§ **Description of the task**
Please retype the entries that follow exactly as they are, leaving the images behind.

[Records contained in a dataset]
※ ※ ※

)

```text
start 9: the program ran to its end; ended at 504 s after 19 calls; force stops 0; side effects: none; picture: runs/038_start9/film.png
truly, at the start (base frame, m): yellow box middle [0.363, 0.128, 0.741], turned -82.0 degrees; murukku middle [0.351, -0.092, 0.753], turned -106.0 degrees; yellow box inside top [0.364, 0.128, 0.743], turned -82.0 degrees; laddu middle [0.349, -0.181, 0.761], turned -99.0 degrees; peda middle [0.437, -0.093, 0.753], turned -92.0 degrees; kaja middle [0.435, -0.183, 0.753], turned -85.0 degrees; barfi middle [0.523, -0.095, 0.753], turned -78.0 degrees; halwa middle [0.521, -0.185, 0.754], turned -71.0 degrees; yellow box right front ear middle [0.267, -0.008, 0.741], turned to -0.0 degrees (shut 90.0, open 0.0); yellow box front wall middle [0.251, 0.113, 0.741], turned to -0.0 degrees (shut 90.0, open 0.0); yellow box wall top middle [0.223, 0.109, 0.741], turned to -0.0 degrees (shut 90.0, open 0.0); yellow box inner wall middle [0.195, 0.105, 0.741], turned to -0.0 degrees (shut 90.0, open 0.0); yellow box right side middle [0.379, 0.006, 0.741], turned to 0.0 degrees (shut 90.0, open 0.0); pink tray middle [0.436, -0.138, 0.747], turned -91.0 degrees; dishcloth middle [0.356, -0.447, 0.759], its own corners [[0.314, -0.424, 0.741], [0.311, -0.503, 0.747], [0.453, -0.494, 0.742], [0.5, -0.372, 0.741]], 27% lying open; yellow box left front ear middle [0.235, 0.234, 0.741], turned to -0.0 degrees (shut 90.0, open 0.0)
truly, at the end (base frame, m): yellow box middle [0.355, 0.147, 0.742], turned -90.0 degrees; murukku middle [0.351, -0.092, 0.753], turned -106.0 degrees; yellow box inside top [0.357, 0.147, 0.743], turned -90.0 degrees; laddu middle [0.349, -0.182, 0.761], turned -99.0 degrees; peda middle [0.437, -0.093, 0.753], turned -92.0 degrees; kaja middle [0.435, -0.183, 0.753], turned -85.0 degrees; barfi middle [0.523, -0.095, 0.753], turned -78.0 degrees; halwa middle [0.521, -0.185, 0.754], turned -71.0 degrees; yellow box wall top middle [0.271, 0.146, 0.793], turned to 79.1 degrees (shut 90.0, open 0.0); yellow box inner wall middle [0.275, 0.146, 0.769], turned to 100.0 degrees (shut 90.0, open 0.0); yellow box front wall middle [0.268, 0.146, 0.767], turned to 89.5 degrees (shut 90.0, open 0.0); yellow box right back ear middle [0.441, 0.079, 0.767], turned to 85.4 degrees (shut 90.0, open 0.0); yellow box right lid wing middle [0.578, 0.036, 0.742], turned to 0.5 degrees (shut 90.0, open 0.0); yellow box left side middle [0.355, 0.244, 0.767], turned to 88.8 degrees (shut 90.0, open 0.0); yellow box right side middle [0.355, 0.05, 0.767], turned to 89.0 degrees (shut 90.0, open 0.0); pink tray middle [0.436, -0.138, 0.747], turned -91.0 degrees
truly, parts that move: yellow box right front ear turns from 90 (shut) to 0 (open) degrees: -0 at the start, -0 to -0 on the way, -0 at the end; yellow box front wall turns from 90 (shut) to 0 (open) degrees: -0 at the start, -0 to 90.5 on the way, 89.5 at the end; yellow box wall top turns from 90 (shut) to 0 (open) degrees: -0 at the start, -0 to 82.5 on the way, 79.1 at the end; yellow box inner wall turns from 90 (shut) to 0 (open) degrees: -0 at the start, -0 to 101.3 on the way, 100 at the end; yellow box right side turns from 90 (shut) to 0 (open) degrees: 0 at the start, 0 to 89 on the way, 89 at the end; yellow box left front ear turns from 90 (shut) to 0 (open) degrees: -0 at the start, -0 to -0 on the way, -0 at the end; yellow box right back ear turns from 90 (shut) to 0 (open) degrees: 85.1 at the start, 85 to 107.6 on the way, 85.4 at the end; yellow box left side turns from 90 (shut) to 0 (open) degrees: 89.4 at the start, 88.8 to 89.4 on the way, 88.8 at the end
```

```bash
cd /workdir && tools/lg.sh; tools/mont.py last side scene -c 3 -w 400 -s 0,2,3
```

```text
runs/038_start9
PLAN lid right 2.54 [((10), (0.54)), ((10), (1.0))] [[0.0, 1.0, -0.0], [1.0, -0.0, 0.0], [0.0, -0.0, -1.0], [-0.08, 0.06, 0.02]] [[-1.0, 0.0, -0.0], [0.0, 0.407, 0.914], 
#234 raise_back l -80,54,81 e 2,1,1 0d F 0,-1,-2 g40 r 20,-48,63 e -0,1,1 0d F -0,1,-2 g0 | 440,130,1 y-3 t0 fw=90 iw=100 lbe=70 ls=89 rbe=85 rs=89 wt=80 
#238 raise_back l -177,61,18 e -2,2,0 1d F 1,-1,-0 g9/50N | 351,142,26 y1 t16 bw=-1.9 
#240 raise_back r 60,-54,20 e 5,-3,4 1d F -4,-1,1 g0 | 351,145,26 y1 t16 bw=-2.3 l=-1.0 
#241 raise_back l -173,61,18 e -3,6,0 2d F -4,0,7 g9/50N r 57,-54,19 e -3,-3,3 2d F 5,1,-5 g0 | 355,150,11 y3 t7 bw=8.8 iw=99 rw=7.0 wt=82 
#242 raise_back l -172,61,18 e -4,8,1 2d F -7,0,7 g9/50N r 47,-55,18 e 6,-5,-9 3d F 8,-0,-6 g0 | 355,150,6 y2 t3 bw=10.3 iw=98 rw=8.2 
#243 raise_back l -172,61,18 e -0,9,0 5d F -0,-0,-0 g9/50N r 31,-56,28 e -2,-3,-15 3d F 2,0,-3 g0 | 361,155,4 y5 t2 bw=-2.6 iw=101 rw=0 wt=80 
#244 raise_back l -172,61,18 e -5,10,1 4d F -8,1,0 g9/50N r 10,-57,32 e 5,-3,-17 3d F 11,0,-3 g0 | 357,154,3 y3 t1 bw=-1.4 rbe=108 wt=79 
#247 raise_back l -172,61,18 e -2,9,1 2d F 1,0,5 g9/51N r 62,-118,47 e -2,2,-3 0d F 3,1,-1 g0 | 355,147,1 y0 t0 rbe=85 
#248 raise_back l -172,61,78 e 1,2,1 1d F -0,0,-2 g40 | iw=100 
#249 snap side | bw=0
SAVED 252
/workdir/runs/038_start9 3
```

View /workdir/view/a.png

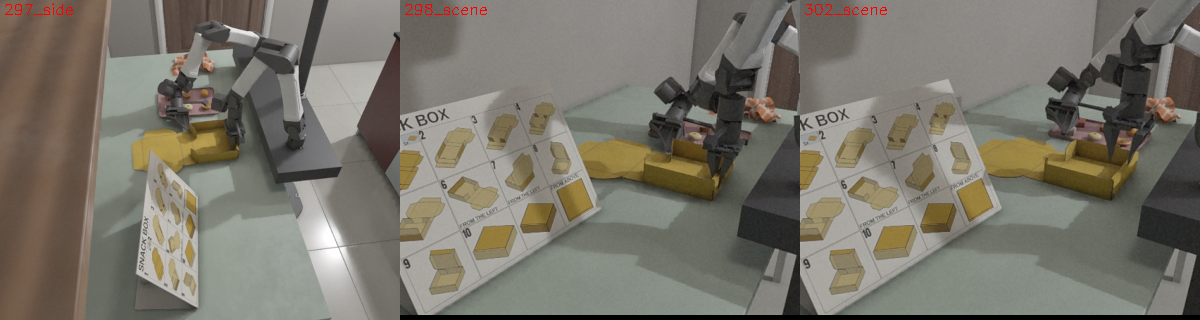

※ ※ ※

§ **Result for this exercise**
)

```text
start 9: the program ran to its end; ended at 504 s after 19 calls; force stops 0; side effects: none; picture: runs/038_start9/film.png
truly, at the start (base frame, m): yellow box middle [0.363, 0.128, 0.741], turned -82.0 degrees; murukku middle [0.351, -0.092, 0.753], turned -106.0 degrees; yellow box inside top [0.364, 0.128, 0.743], turned -82.0 degrees; laddu middle [0.349, -0.181, 0.761], turned -99.0 degrees; peda middle [0.437, -0.093, 0.753], turned -92.0 degrees; kaja middle [0.435, -0.183, 0.753], turned -85.0 degrees; barfi middle [0.523, -0.095, 0.753], turned -78.0 degrees; halwa middle [0.521, -0.185, 0.754], turned -71.0 degrees; yellow box right front ear middle [0.267, -0.008, 0.741], turned to -0.0 degrees (shut 90.0, open 0.0); yellow box front wall middle [0.251, 0.113, 0.741], turned to -0.0 degrees (shut 90.0, open 0.0); yellow box wall top middle [0.223, 0.109, 0.741], turned to -0.0 degrees (shut 90.0, open 0.0); yellow box inner wall middle [0.195, 0.105, 0.741], turned to -0.0 degrees (shut 90.0, open 0.0); yellow box right side middle [0.379, 0.006, 0.741], turned to 0.0 degrees (shut 90.0, open 0.0); pink tray middle [0.436, -0.138, 0.747], turned -91.0 degrees; dishcloth middle [0.356, -0.447, 0.759], its own corners [[0.314, -0.424, 0.741], [0.311, -0.503, 0.747], [0.453, -0.494, 0.742], [0.5, -0.372, 0.741]], 27% lying open; yellow box left front ear middle [0.235, 0.234, 0.741], turned to -0.0 degrees (shut 90.0, open 0.0)
truly, at the end (base frame, m): yellow box middle [0.355, 0.147, 0.742], turned -90.0 degrees; murukku middle [0.351, -0.092, 0.753], turned -106.0 degrees; yellow box inside top [0.357, 0.147, 0.743], turned -90.0 degrees; laddu middle [0.349, -0.182, 0.761], turned -99.0 degrees; peda middle [0.437, -0.093, 0.753], turned -92.0 degrees; kaja middle [0.435, -0.183, 0.753], turned -85.0 degrees; barfi middle [0.523, -0.095, 0.753], turned -78.0 degrees; halwa middle [0.521, -0.185, 0.754], turned -71.0 degrees; yellow box wall top middle [0.271, 0.146, 0.793], turned to 79.1 degrees (shut 90.0, open 0.0); yellow box inner wall middle [0.275, 0.146, 0.769], turned to 100.0 degrees (shut 90.0, open 0.0); yellow box front wall middle [0.268, 0.146, 0.767], turned to 89.5 degrees (shut 90.0, open 0.0); yellow box right back ear middle [0.441, 0.079, 0.767], turned to 85.4 degrees (shut 90.0, open 0.0); yellow box right lid wing middle [0.578, 0.036, 0.742], turned to 0.5 degrees (shut 90.0, open 0.0); yellow box left side middle [0.355, 0.244, 0.767], turned to 88.8 degrees (shut 90.0, open 0.0); yellow box right side middle [0.355, 0.05, 0.767], turned to 89.0 degrees (shut 90.0, open 0.0); pink tray middle [0.436, -0.138, 0.747], turned -91.0 degrees
truly, parts that move: yellow box right front ear turns from 90 (shut) to 0 (open) degrees: -0 at the start, -0 to -0 on the way, -0 at the end; yellow box front wall turns from 90 (shut) to 0 (open) degrees: -0 at the start, -0 to 90.5 on the way, 89.5 at the end; yellow box wall top turns from 90 (shut) to 0 (open) degrees: -0 at the start, -0 to 82.5 on the way, 79.1 at the end; yellow box inner wall turns from 90 (shut) to 0 (open) degrees: -0 at the start, -0 to 101.3 on the way, 100 at the end; yellow box right side turns from 90 (shut) to 0 (open) degrees: 0 at the start, 0 to 89 on the way, 89 at the end; yellow box left front ear turns from 90 (shut) to 0 (open) degrees: -0 at the start, -0 to -0 on the way, -0 at the end; yellow box right back ear turns from 90 (shut) to 0 (open) degrees: 85.1 at the start, 85 to 107.6 on the way, 85.4 at the end; yellow box left side turns from 90 (shut) to 0 (open) degrees: 89.4 at the start, 88.8 to 89.4 on the way, 88.8 at the end
```

```bash
cd /workdir && tools/lg.sh; tools/mont.py last side scene -c 3 -w 400 -s 0,2,3
```

```text
runs/038_start9
PLAN lid right 2.54 [((10), (0.54)), ((10), (1.0))] [[0.0, 1.0, -0.0], [1.0, -0.0, 0.0], [0.0, -0.0, -1.0], [-0.08, 0.06, 0.02]] [[-1.0, 0.0, -0.0], [0.0, 0.407, 0.914], 
#234 raise_back l -80,54,81 e 2,1,1 0d F 0,-1,-2 g40 r 20,-48,63 e -0,1,1 0d F -0,1,-2 g0 | 440,130,1 y-3 t0 fw=90 iw=100 lbe=70 ls=89 rbe=85 rs=89 wt=80 
#238 raise_back l -177,61,18 e -2,2,0 1d F 1,-1,-0 g9/50N | 351,142,26 y1 t16 bw=-1.9 
#240 raise_back r 60,-54,20 e 5,-3,4 1d F -4,-1,1 g0 | 351,145,26 y1 t16 bw=-2.3 l=-1.0 
#241 raise_back l -173,61,18 e -3,6,0 2d F -4,0,7 g9/50N r 57,-54,19 e -3,-3,3 2d F 5,1,-5 g0 | 355,150,11 y3 t7 bw=8.8 iw=99 rw=7.0 wt=82 
#242 raise_back l -172,61,18 e -4,8,1 2d F -7,0,7 g9/50N r 47,-55,18 e 6,-5,-9 3d F 8,-0,-6 g0 | 355,150,6 y2 t3 bw=10.3 iw=98 rw=8.2 
#243 raise_back l -172,61,18 e -0,9,0 5d F -0,-0,-0 g9/50N r 31,-56,28 e -2,-3,-15 3d F 2,0,-3 g0 | 361,155,4 y5 t2 bw=-2.6 iw=101 rw=0 wt=80 
#244 raise_back l -172,61,18 e -5,10,1 4d F -8,1,0 g9/50N r 10,-57,32 e 5,-3,-17 3d F 11,0,-3 g0 | 357,154,3 y3 t1 bw=-1.4 rbe=108 wt=79 
#247 raise_back l -172,61,18 e -2,9,1 2d F 1,0,5 g9/51N r 62,-118,47 e -2,2,-3 0d F 3,1,-1 g0 | 355,147,1 y0 t0 rbe=85 
#248 raise_back l -172,61,78 e 1,2,1 1d F -0,0,-2 g40 | iw=100 
#249 snap side | bw=0
SAVED 252
/workdir/runs/038_start9 3
```

View /workdir/view/a.png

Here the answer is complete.